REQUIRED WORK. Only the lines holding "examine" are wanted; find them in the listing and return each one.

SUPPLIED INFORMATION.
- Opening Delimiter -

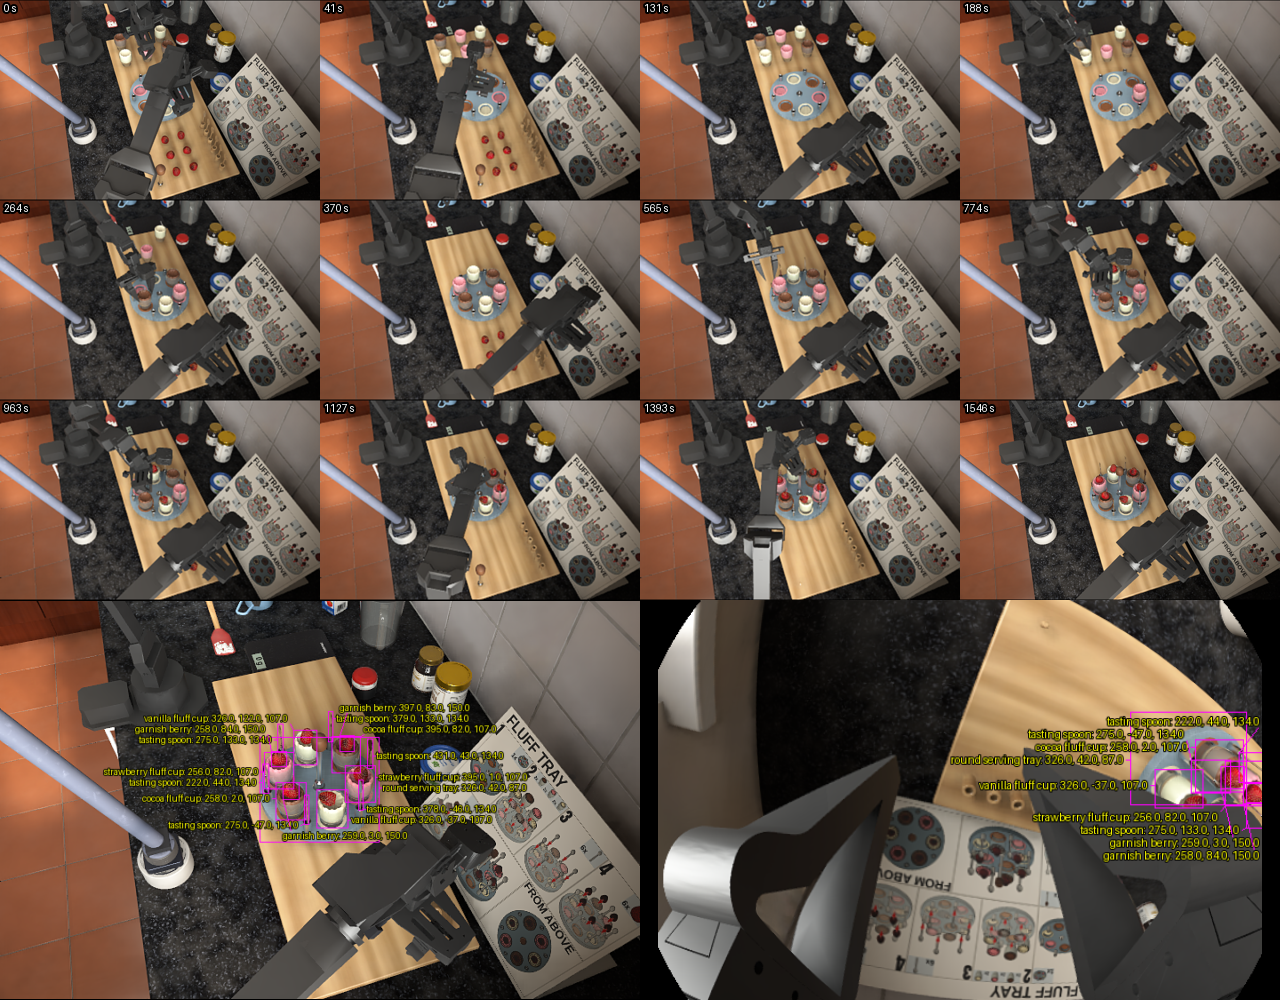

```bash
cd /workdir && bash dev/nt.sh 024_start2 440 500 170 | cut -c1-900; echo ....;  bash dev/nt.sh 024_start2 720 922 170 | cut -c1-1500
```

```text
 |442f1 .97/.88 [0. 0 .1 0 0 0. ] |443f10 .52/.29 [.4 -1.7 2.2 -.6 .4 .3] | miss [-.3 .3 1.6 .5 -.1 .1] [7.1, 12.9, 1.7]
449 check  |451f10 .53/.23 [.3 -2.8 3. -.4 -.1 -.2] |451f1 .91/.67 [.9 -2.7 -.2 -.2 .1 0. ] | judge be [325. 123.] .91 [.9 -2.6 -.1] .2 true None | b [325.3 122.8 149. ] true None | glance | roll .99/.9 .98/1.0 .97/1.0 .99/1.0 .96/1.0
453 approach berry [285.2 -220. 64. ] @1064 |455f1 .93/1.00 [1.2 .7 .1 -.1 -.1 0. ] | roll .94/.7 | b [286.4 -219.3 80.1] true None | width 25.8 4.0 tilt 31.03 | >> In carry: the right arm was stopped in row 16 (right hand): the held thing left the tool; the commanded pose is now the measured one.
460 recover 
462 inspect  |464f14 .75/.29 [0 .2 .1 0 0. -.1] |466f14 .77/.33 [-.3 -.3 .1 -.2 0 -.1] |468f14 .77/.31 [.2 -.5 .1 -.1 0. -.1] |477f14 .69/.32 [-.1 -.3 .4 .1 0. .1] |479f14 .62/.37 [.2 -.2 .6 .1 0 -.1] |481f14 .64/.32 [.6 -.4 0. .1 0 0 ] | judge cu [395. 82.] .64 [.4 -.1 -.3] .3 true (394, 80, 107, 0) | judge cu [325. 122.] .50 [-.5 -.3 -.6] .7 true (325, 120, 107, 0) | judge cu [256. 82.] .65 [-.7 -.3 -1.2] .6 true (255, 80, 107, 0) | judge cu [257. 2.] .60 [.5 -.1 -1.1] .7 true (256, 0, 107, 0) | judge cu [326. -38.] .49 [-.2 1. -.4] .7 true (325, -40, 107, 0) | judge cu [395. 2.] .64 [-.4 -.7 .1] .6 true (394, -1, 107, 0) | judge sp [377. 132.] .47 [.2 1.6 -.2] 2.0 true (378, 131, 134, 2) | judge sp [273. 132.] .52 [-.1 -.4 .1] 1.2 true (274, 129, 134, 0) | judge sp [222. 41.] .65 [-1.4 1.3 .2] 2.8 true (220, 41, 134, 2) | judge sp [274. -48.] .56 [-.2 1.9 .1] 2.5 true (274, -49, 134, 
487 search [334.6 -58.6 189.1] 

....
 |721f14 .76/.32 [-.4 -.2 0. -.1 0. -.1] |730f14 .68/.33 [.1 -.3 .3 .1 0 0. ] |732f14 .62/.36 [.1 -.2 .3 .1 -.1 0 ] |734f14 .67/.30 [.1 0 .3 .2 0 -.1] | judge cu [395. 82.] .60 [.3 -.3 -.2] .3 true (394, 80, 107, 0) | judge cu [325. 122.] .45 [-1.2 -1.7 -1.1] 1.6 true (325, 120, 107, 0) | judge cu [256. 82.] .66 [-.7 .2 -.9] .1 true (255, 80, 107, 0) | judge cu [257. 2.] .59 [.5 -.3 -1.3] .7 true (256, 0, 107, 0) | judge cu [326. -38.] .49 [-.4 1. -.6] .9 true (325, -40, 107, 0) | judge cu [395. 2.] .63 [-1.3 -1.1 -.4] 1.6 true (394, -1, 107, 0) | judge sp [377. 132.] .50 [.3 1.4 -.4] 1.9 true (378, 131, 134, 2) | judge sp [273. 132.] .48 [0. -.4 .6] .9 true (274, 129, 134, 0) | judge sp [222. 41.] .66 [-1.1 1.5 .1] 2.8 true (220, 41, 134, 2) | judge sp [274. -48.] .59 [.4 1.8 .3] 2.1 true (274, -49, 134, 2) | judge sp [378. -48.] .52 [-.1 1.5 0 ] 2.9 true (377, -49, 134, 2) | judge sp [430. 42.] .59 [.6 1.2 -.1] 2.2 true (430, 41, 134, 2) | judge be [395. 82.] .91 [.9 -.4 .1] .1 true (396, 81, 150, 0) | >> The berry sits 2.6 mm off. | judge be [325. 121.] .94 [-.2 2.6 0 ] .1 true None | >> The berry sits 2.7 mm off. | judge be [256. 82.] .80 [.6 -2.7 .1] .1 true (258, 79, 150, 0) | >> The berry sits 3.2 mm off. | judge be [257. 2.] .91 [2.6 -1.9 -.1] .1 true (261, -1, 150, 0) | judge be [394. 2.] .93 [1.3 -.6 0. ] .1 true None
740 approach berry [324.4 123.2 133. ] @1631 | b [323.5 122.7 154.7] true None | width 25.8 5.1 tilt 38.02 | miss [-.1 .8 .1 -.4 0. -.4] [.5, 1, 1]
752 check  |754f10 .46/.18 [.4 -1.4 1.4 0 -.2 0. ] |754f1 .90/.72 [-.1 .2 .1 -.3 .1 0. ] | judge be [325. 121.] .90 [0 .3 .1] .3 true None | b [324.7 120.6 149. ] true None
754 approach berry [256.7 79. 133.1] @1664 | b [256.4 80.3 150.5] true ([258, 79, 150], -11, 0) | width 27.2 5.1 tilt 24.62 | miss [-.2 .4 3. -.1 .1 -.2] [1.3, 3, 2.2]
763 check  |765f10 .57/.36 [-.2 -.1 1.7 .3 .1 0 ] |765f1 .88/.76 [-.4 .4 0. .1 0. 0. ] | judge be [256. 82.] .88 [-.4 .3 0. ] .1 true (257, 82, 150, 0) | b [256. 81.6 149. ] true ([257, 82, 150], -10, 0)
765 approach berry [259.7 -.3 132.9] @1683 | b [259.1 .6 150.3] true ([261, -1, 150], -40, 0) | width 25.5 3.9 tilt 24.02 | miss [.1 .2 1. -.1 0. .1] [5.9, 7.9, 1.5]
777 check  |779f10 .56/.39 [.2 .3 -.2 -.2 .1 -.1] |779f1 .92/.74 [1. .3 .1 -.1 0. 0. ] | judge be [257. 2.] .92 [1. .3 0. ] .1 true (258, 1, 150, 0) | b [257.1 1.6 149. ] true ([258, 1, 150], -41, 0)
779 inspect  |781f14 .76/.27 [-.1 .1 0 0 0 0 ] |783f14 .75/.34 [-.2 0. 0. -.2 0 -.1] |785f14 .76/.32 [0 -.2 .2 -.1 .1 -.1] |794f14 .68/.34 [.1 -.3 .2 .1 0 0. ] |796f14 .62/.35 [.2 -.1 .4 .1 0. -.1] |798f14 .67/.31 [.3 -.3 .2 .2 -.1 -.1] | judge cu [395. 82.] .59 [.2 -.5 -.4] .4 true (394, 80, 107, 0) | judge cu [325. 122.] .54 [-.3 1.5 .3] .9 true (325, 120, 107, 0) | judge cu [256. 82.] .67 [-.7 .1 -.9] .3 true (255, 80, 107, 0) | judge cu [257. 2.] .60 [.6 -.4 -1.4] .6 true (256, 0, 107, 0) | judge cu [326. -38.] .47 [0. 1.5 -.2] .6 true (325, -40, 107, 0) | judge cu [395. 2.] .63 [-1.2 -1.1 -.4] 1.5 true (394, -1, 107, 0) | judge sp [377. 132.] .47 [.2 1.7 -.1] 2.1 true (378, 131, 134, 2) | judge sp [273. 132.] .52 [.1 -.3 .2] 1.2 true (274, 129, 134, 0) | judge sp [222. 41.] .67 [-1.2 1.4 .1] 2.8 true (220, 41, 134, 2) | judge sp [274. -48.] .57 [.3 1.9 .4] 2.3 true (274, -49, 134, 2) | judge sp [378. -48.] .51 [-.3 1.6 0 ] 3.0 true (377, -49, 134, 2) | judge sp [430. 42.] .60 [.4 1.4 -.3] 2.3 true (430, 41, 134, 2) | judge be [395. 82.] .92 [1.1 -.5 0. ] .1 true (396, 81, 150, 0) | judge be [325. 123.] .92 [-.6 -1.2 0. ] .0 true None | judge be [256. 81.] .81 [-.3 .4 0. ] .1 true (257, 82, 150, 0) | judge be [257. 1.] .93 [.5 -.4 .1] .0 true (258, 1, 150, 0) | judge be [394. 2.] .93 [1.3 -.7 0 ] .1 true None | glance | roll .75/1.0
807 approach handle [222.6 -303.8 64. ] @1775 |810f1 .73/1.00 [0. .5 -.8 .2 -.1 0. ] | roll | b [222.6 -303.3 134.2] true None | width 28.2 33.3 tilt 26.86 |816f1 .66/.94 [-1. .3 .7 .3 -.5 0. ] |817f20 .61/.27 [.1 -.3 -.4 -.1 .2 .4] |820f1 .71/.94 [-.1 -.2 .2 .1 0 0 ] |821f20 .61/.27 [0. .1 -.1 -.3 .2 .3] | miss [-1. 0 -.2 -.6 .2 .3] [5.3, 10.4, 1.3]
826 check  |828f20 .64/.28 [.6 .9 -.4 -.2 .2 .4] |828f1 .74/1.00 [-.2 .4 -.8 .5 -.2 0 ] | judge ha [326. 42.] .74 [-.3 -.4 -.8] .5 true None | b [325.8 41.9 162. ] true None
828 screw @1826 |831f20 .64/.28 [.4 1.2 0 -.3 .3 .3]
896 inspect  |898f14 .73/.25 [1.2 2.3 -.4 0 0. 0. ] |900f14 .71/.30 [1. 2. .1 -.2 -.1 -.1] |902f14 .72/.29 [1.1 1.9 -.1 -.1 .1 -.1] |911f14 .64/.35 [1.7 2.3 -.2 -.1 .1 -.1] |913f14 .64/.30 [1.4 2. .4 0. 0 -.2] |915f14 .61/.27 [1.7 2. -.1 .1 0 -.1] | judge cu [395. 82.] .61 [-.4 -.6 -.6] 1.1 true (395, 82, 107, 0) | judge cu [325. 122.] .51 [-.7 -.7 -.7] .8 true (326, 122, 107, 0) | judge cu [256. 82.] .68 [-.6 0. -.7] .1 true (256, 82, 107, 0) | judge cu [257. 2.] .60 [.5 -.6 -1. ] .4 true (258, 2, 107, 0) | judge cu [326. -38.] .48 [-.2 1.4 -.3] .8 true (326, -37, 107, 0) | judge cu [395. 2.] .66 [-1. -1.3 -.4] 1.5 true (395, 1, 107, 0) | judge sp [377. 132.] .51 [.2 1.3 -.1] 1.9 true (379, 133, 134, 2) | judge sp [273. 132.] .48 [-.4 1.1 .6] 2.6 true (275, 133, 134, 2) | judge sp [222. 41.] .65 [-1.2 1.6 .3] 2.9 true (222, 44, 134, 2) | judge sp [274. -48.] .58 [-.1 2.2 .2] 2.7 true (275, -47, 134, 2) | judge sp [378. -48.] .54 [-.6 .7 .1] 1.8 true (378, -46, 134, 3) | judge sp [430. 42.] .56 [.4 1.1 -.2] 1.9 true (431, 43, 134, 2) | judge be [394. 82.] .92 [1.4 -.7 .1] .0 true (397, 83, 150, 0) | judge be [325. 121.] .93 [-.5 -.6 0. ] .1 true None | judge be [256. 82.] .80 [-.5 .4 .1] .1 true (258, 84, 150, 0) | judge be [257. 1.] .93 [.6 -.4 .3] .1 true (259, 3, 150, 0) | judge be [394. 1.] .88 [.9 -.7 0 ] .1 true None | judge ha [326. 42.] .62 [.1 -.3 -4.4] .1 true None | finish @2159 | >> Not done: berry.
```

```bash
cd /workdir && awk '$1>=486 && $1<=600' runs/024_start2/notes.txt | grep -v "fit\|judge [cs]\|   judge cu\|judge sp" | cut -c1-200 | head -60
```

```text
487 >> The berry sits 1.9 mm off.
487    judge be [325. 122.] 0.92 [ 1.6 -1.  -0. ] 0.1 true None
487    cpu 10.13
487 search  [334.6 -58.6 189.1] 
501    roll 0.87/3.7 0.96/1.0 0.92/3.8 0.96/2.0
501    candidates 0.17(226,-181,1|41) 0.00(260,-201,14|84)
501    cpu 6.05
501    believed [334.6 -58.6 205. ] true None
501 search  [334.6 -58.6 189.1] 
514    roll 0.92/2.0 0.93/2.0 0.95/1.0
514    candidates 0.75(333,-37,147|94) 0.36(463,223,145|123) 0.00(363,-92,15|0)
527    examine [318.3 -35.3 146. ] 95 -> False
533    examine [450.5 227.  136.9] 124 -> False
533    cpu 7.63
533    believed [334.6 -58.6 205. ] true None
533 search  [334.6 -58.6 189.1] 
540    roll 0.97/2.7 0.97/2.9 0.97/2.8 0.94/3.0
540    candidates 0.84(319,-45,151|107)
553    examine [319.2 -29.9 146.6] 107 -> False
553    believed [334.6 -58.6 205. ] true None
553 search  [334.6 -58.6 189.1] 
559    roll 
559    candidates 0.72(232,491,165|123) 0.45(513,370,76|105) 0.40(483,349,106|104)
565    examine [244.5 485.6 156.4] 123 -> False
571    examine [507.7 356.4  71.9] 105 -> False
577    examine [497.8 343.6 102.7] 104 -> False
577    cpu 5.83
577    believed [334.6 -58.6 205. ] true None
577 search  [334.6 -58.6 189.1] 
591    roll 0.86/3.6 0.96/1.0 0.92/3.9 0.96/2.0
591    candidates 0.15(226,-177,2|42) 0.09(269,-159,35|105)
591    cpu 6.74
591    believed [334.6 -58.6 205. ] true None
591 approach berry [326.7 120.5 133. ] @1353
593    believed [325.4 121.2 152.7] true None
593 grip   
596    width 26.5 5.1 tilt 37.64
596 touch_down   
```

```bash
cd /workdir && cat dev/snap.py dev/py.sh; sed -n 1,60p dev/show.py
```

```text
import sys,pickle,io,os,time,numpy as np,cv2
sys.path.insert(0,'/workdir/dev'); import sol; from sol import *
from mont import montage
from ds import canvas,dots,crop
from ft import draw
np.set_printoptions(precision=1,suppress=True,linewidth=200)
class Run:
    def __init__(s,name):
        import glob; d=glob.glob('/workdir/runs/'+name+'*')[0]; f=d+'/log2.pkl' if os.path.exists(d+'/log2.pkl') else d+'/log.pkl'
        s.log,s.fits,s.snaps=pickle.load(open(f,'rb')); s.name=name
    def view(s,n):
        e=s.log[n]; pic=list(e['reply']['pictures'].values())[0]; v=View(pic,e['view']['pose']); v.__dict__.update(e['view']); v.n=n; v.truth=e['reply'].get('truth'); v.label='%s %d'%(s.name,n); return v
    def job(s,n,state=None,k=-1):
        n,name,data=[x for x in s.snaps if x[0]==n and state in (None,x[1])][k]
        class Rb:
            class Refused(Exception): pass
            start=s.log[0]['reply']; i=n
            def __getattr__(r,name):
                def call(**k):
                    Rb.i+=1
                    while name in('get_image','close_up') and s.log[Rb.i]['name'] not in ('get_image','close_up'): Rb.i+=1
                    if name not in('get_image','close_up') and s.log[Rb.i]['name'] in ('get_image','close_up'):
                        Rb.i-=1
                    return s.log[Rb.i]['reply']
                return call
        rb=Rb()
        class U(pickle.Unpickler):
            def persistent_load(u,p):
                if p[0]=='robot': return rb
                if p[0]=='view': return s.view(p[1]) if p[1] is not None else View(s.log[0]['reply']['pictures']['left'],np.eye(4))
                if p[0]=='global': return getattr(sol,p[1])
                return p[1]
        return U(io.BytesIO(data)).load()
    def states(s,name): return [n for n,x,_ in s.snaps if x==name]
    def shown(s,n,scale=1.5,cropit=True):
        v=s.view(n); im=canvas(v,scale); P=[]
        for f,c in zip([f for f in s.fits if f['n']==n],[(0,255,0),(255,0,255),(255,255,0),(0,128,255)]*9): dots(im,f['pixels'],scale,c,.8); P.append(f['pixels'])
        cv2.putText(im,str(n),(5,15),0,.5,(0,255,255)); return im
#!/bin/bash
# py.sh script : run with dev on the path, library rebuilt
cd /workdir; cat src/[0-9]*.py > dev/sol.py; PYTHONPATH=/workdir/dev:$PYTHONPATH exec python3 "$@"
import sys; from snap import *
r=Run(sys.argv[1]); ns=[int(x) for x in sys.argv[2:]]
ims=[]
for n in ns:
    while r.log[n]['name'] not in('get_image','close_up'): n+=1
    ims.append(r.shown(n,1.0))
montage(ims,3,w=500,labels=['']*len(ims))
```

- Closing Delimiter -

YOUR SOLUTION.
527    examine [318.3 -35.3 146. ] 95 -> False
533    examine [450.5 227.  136.9] 124 -> False
553    examine [319.2 -29.9 146.6] 107 -> False
565    examine [244.5 485.6 156.4] 123 -> False
571    examine [507.7 356.4  71.9] 105 -> False
577    examine [497.8 343.6 102.7] 104 -> False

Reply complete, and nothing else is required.